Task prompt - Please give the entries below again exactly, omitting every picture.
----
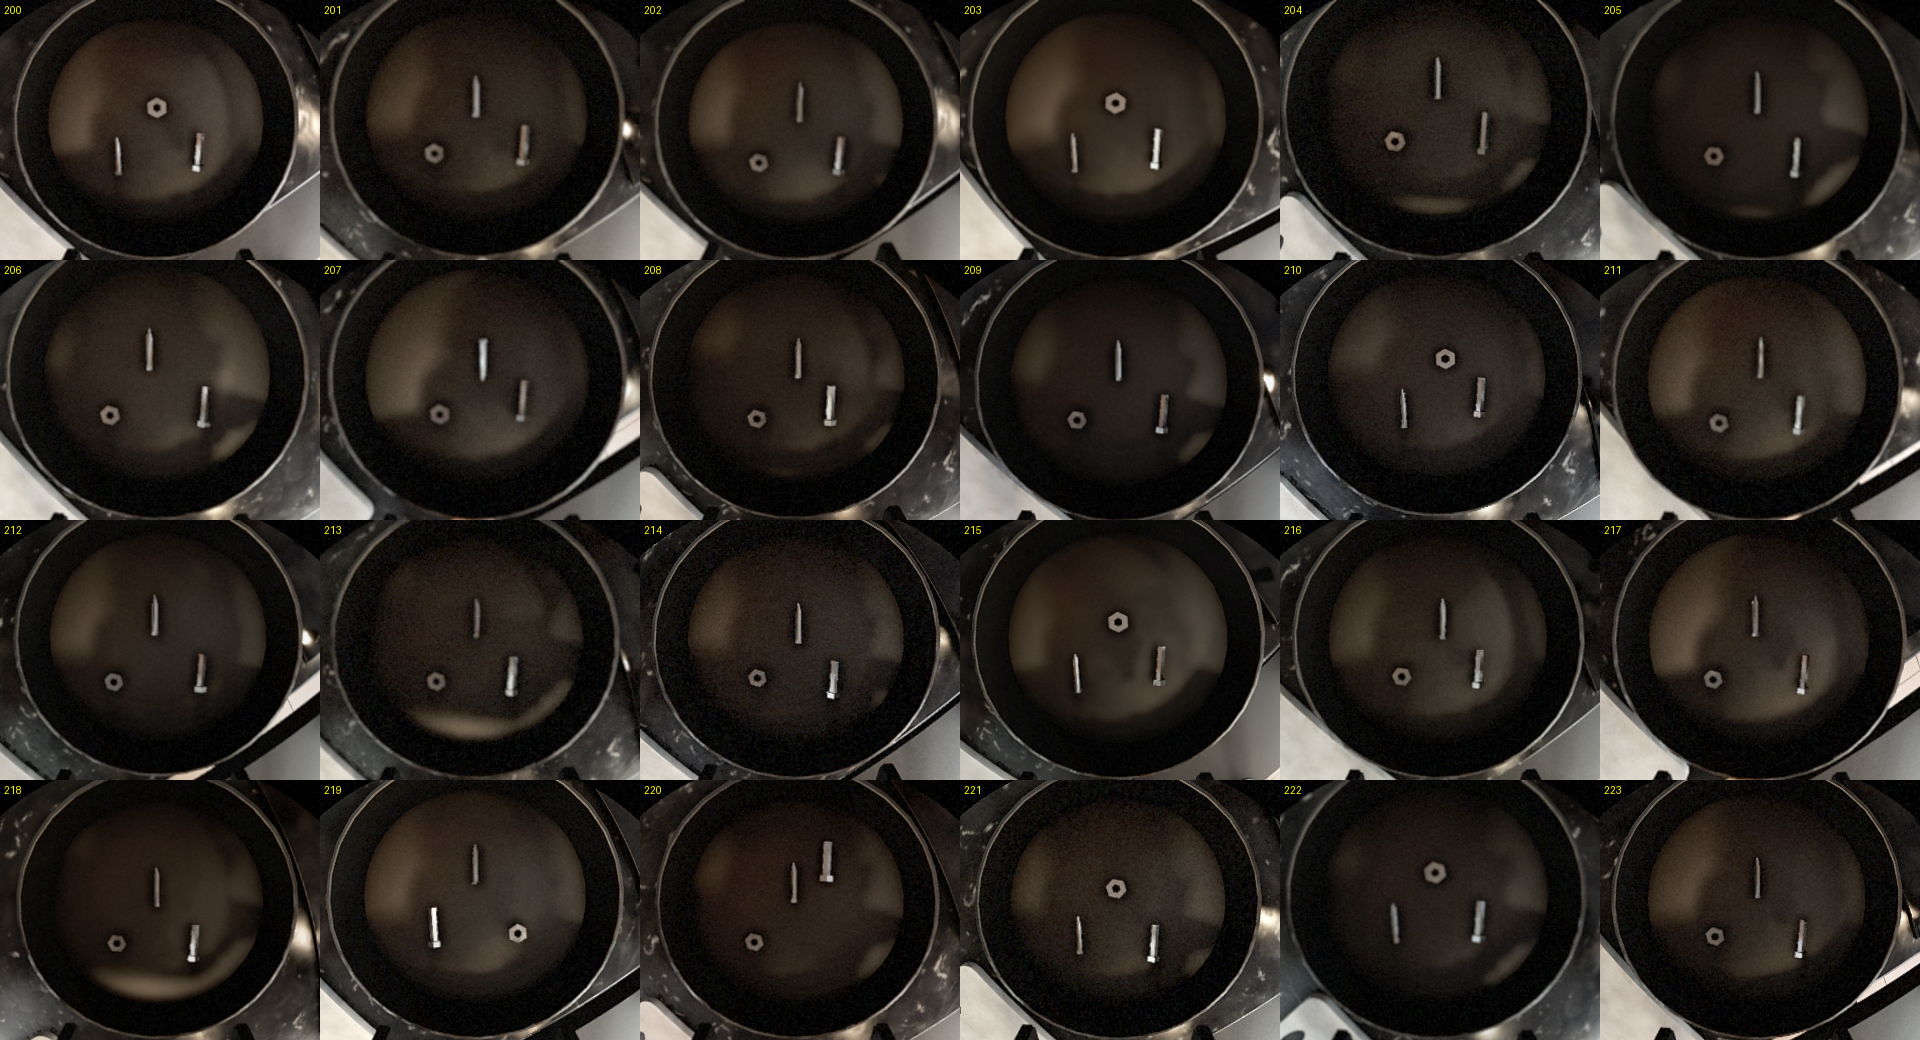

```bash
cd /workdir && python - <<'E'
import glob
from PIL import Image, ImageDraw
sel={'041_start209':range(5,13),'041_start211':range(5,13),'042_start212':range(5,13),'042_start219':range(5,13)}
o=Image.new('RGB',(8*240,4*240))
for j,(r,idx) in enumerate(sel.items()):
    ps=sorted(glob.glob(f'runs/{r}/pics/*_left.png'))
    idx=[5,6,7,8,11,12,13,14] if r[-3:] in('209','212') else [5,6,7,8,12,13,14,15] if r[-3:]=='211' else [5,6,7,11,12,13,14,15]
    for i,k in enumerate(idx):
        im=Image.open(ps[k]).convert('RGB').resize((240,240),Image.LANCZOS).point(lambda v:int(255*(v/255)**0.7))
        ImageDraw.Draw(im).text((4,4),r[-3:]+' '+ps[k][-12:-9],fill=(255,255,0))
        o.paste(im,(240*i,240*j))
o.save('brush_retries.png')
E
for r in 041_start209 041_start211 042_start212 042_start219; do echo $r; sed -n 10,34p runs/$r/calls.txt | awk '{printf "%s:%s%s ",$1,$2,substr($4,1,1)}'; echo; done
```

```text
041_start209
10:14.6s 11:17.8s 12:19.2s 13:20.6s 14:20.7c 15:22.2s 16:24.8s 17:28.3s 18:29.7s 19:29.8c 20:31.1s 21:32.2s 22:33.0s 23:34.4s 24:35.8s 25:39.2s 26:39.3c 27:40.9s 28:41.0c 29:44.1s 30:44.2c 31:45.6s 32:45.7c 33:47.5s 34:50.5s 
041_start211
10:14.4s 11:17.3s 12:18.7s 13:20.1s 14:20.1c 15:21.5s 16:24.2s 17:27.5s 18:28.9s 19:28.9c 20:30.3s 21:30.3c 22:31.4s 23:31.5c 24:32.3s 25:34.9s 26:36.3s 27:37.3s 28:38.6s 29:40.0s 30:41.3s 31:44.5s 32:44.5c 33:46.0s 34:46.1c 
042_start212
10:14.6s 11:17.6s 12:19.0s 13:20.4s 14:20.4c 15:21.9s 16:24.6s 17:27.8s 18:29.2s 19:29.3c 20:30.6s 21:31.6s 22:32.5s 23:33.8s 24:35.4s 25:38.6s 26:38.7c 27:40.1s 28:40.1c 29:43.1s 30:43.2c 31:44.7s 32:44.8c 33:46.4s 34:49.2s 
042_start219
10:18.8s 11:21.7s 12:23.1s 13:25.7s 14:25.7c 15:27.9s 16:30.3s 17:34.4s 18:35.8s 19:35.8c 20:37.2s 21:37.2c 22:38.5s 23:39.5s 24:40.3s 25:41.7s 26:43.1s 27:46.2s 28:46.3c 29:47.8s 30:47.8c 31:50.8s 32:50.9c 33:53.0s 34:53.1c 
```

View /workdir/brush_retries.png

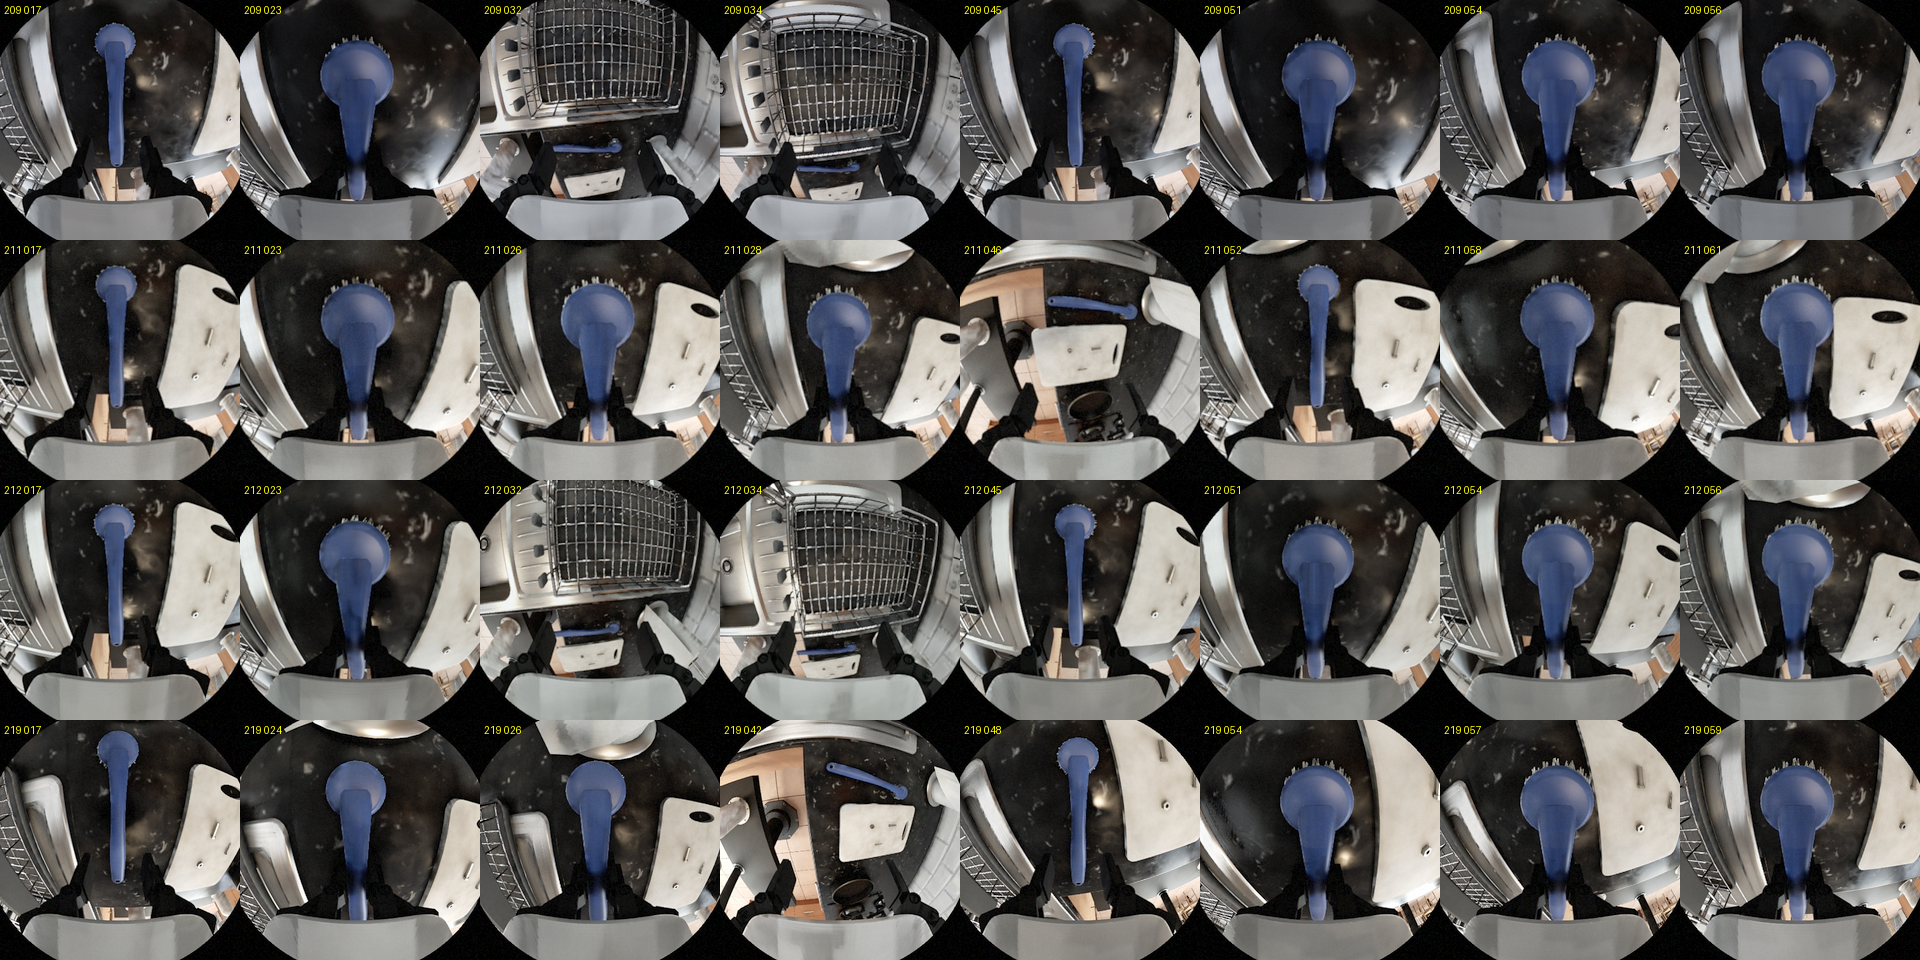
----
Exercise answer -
```bash
cd /workdir && python - <<'E'
import glob
from PIL import Image, ImageDraw
sel={'041_start209':range(5,13),'041_start211':range(5,13),'042_start212':range(5,13),'042_start219':range(5,13)}
o=Image.new('RGB',(8*240,4*240))
for j,(r,idx) in enumerate(sel.items()):
    ps=sorted(glob.glob(f'runs/{r}/pics/*_left.png'))
    idx=[5,6,7,8,11,12,13,14] if r[-3:] in('209','212') else [5,6,7,8,12,13,14,15] if r[-3:]=='211' else [5,6,7,11,12,13,14,15]
    for i,k in enumerate(idx):
        im=Image.open(ps[k]).convert('RGB').resize((240,240),Image.LANCZOS).point(lambda v:int(255*(v/255)**0.7))
        ImageDraw.Draw(im).text((4,4),r[-3:]+' '+ps[k][-12:-9],fill=(255,255,0))
        o.paste(im,(240*i,240*j))
o.save('brush_retries.png')
E
for r in 041_start209 041_start211 042_start212 042_start219; do echo $r; sed -n 10,34p runs/$r/calls.txt | awk '{printf "%s:%s%s ",$1,$2,substr($4,1,1)}'; echo; done
```

```text
041_start209
10:14.6s 11:17.8s 12:19.2s 13:20.6s 14:20.7c 15:22.2s 16:24.8s 17:28.3s 18:29.7s 19:29.8c 20:31.1s 21:32.2s 22:33.0s 23:34.4s 24:35.8s 25:39.2s 26:39.3c 27:40.9s 28:41.0c 29:44.1s 30:44.2c 31:45.6s 32:45.7c 33:47.5s 34:50.5s 
041_start211
10:14.4s 11:17.3s 12:18.7s 13:20.1s 14:20.1c 15:21.5s 16:24.2s 17:27.5s 18:28.9s 19:28.9c 20:30.3s 21:30.3c 22:31.4s 23:31.5c 24:32.3s 25:34.9s 26:36.3s 27:37.3s 28:38.6s 29:40.0s 30:41.3s 31:44.5s 32:44.5c 33:46.0s 34:46.1c 
042_start212
10:14.6s 11:17.6s 12:19.0s 13:20.4s 14:20.4c 15:21.9s 16:24.6s 17:27.8s 18:29.2s 19:29.3c 20:30.6s 21:31.6s 22:32.5s 23:33.8s 24:35.4s 25:38.6s 26:38.7c 27:40.1s 28:40.1c 29:43.1s 30:43.2c 31:44.7s 32:44.8c 33:46.4s 34:49.2s 
042_start219
10:18.8s 11:21.7s 12:23.1s 13:25.7s 14:25.7c 15:27.9s 16:30.3s 17:34.4s 18:35.8s 19:35.8c 20:37.2s 21:37.2c 22:38.5s 23:39.5s 24:40.3s 25:41.7s 26:43.1s 27:46.2s 28:46.3c 29:47.8s 30:47.8c 31:50.8s 32:50.9c 33:53.0s 34:53.1c 
```

View /workdir/brush_retries.png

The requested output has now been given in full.